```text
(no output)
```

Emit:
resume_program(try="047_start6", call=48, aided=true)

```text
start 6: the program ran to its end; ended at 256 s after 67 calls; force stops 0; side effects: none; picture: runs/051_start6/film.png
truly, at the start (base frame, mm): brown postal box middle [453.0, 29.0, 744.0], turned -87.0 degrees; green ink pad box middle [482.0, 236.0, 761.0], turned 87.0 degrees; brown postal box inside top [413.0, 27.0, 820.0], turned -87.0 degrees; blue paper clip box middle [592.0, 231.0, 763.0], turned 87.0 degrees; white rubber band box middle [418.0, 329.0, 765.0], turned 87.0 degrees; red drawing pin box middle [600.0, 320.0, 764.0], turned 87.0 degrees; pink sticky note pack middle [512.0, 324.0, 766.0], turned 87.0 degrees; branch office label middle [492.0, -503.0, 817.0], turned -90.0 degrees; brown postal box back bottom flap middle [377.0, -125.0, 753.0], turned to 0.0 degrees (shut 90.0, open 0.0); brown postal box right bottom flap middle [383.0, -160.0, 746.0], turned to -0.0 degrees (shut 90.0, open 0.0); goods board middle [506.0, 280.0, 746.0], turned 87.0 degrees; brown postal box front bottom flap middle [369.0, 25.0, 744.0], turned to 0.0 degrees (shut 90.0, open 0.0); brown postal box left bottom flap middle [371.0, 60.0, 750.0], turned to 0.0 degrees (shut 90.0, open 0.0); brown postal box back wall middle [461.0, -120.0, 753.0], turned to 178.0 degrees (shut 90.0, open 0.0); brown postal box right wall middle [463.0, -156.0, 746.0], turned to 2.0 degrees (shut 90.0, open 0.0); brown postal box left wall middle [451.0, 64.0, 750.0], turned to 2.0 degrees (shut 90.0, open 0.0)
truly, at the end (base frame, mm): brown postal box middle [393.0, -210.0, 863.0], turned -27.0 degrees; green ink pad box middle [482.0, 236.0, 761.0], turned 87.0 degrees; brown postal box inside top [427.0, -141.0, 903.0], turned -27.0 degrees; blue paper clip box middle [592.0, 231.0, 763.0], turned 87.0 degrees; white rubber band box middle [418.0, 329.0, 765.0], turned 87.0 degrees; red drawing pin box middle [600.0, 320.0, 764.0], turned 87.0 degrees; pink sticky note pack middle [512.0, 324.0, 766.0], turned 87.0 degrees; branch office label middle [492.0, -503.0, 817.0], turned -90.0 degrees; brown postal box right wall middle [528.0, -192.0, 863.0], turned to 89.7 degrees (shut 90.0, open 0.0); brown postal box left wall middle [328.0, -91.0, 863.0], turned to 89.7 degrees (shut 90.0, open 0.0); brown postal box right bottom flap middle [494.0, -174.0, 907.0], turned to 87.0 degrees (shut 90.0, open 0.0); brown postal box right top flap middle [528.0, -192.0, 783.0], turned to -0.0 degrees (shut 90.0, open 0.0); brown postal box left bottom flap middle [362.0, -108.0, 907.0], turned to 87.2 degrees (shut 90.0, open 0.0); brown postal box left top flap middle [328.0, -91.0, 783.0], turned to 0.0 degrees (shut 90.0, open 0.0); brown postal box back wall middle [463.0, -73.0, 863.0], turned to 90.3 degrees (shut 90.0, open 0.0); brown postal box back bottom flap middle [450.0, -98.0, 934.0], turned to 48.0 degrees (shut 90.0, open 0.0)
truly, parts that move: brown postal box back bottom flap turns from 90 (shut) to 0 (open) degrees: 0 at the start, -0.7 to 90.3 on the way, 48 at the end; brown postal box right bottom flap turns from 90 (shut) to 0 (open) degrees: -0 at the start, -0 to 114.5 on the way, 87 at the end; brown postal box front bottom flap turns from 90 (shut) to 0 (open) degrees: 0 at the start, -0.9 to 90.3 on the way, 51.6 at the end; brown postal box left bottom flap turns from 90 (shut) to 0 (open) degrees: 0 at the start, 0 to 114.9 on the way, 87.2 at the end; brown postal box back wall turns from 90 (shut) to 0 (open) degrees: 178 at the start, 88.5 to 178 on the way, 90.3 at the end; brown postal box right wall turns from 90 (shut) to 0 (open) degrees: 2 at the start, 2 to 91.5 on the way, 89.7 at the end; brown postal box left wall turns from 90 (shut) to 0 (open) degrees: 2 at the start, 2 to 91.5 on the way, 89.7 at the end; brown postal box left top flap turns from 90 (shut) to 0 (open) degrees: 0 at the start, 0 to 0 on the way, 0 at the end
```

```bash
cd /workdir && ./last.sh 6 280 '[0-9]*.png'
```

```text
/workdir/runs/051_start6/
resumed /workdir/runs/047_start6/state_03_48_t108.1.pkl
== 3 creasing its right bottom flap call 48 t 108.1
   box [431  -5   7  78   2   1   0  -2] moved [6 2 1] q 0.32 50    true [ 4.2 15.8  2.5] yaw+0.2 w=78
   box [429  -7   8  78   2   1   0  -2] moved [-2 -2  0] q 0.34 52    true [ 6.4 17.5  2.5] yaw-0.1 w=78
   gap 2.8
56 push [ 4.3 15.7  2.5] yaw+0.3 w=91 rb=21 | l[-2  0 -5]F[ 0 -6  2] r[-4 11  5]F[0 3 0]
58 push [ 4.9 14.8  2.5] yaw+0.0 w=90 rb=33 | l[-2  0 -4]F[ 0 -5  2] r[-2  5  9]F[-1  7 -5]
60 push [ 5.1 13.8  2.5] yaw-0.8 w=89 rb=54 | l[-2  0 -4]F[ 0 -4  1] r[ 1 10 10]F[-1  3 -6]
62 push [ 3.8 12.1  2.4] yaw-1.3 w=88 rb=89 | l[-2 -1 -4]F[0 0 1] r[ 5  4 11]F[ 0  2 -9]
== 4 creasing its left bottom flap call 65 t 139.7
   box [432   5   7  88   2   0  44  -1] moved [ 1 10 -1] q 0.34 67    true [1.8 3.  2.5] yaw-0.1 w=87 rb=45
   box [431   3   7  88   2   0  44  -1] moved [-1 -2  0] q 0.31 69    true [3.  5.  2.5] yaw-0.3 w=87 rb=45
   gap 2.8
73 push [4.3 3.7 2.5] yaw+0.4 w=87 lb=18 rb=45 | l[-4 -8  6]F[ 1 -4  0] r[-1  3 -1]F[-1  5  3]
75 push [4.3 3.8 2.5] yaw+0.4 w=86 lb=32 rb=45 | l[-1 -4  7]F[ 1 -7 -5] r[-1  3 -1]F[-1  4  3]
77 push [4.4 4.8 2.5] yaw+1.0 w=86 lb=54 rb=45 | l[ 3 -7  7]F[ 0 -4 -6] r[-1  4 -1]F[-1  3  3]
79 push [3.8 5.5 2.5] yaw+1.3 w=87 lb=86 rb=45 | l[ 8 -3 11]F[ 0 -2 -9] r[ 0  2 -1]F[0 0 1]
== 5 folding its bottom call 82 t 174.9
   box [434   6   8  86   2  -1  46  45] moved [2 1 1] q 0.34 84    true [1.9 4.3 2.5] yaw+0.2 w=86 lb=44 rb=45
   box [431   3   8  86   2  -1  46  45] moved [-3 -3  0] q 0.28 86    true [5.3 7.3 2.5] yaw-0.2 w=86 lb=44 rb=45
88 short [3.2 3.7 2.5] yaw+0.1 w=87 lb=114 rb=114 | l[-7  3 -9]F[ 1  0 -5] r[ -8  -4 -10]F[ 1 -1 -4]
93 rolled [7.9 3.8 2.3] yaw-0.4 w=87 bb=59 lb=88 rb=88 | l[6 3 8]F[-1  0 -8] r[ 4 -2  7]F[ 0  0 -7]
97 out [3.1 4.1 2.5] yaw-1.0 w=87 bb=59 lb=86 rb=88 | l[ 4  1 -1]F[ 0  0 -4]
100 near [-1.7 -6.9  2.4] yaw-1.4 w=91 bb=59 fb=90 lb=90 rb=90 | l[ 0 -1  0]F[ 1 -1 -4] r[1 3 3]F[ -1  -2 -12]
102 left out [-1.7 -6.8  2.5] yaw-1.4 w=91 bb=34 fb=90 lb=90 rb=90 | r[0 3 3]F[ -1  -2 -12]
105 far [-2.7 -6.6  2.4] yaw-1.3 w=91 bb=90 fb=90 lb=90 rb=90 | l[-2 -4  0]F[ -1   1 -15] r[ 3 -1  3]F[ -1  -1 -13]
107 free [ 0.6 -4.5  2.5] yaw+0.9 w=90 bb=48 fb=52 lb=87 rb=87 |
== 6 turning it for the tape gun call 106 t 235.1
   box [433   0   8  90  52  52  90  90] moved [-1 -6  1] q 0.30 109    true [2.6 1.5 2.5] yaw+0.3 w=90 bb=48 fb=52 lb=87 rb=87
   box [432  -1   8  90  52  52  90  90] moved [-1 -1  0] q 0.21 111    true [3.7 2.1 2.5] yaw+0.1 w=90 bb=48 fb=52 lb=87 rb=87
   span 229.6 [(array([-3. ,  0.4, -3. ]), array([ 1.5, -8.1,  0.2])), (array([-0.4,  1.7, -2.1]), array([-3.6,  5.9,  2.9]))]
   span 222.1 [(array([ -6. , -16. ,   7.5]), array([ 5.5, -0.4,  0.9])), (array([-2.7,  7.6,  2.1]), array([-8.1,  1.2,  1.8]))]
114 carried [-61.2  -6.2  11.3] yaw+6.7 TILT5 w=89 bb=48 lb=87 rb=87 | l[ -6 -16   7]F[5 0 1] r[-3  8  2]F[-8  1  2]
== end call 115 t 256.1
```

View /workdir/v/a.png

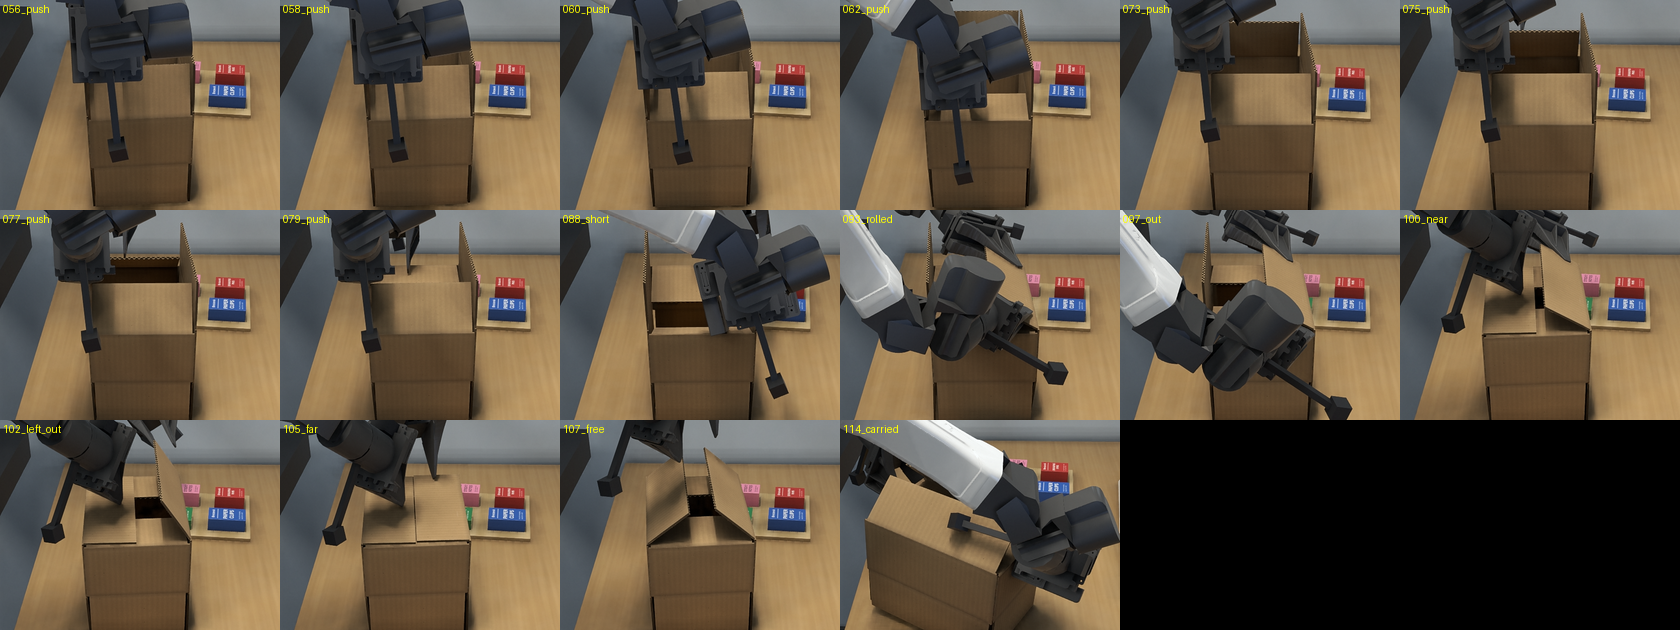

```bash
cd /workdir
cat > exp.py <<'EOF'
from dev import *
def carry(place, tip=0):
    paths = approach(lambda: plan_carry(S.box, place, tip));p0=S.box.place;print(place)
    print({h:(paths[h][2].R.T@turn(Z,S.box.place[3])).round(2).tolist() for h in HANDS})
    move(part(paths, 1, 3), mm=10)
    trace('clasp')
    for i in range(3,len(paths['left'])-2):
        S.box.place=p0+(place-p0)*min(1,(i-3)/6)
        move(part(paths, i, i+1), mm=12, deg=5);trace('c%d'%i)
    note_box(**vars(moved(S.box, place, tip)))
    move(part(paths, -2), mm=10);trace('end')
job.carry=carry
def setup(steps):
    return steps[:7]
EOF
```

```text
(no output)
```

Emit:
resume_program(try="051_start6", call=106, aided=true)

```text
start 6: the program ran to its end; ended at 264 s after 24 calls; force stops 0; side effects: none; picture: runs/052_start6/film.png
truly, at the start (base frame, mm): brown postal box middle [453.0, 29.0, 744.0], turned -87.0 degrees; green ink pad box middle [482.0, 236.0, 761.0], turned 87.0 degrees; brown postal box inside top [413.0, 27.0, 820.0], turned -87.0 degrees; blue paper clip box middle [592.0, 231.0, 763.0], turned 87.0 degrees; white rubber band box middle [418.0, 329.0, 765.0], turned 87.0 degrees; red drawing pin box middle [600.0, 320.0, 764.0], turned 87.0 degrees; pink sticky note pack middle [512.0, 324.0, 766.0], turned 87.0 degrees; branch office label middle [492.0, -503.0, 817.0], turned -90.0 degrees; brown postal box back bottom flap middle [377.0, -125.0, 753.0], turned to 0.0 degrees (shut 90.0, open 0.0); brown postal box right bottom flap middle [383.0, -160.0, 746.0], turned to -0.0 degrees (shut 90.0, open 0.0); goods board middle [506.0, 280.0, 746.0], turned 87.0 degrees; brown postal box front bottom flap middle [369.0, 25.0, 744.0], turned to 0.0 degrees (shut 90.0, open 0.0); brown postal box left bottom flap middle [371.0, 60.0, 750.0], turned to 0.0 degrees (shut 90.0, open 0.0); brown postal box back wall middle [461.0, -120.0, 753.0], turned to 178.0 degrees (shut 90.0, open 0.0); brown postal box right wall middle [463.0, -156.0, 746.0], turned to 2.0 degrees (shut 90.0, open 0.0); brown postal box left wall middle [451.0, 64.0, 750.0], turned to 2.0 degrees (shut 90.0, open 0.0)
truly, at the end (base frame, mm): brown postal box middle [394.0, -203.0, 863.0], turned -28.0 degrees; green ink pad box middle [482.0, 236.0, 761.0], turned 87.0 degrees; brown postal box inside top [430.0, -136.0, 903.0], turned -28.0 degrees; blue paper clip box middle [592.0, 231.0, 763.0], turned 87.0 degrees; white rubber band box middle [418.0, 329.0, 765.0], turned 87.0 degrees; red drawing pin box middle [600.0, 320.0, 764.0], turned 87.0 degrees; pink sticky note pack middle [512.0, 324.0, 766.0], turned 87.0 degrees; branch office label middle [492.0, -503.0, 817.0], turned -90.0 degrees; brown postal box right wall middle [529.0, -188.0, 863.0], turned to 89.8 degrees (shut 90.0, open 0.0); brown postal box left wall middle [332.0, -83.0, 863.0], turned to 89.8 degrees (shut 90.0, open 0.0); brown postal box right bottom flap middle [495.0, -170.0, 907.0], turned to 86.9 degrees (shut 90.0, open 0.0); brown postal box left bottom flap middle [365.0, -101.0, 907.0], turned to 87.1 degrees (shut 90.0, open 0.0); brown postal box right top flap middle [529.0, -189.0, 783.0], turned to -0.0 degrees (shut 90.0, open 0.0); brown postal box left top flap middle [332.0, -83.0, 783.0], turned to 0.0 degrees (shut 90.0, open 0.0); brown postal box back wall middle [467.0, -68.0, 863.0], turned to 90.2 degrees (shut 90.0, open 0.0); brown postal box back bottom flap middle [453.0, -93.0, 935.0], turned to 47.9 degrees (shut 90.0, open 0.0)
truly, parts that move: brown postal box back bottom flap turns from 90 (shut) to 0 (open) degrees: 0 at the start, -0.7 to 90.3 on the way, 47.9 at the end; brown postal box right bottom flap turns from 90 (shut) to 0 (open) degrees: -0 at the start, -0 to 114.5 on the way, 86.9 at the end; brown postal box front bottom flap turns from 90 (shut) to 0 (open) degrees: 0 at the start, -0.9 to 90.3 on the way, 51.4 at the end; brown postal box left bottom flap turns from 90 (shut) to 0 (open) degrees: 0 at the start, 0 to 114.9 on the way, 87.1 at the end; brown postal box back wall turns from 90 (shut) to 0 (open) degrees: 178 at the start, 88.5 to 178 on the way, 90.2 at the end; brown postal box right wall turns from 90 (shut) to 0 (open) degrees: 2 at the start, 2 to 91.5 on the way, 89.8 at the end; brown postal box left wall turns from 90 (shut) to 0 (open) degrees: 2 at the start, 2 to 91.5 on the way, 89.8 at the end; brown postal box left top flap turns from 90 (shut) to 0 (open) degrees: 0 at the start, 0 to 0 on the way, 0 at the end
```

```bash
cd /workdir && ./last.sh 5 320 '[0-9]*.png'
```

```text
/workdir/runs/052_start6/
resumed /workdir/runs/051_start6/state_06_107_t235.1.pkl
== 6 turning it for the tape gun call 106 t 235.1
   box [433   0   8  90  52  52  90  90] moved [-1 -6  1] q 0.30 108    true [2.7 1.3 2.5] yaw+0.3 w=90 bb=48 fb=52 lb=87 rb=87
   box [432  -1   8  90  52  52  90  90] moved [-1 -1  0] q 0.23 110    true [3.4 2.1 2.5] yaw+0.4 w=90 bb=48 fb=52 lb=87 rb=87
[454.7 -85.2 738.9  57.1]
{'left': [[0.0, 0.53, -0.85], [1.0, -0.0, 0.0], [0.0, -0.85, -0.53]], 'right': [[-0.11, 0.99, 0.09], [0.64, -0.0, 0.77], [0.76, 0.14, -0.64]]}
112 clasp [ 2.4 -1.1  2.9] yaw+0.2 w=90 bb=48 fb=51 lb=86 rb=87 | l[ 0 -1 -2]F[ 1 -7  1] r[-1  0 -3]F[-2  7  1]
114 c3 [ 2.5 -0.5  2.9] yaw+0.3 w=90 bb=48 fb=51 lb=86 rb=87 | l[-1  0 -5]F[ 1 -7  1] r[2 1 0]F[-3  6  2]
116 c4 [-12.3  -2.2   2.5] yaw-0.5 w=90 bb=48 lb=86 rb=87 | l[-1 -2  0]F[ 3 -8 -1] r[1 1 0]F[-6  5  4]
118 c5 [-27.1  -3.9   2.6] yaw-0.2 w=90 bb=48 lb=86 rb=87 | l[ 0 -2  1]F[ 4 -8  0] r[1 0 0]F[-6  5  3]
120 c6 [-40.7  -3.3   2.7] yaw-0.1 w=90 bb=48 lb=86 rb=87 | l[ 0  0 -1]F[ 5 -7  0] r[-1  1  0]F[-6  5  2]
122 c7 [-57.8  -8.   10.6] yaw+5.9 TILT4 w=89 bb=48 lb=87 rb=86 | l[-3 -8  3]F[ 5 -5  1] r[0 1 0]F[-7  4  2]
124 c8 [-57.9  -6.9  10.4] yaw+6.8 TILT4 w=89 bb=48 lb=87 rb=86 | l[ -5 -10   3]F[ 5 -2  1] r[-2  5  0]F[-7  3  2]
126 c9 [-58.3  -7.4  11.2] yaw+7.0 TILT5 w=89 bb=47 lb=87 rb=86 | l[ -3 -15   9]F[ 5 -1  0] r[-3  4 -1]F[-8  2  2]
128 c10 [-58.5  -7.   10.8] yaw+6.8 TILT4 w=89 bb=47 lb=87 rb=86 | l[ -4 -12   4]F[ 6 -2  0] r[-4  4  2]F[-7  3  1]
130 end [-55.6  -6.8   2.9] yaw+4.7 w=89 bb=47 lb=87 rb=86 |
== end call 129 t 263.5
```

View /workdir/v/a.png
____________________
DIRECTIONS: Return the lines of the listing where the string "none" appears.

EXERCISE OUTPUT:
start 6: the program ran to its end; ended at 256 s after 67 calls; force stops 0; side effects: none; picture: runs/051_start6/film.png
start 6: the program ran to its end; ended at 264 s after 24 calls; force stops 0; side effects: none; picture: runs/052_start6/film.png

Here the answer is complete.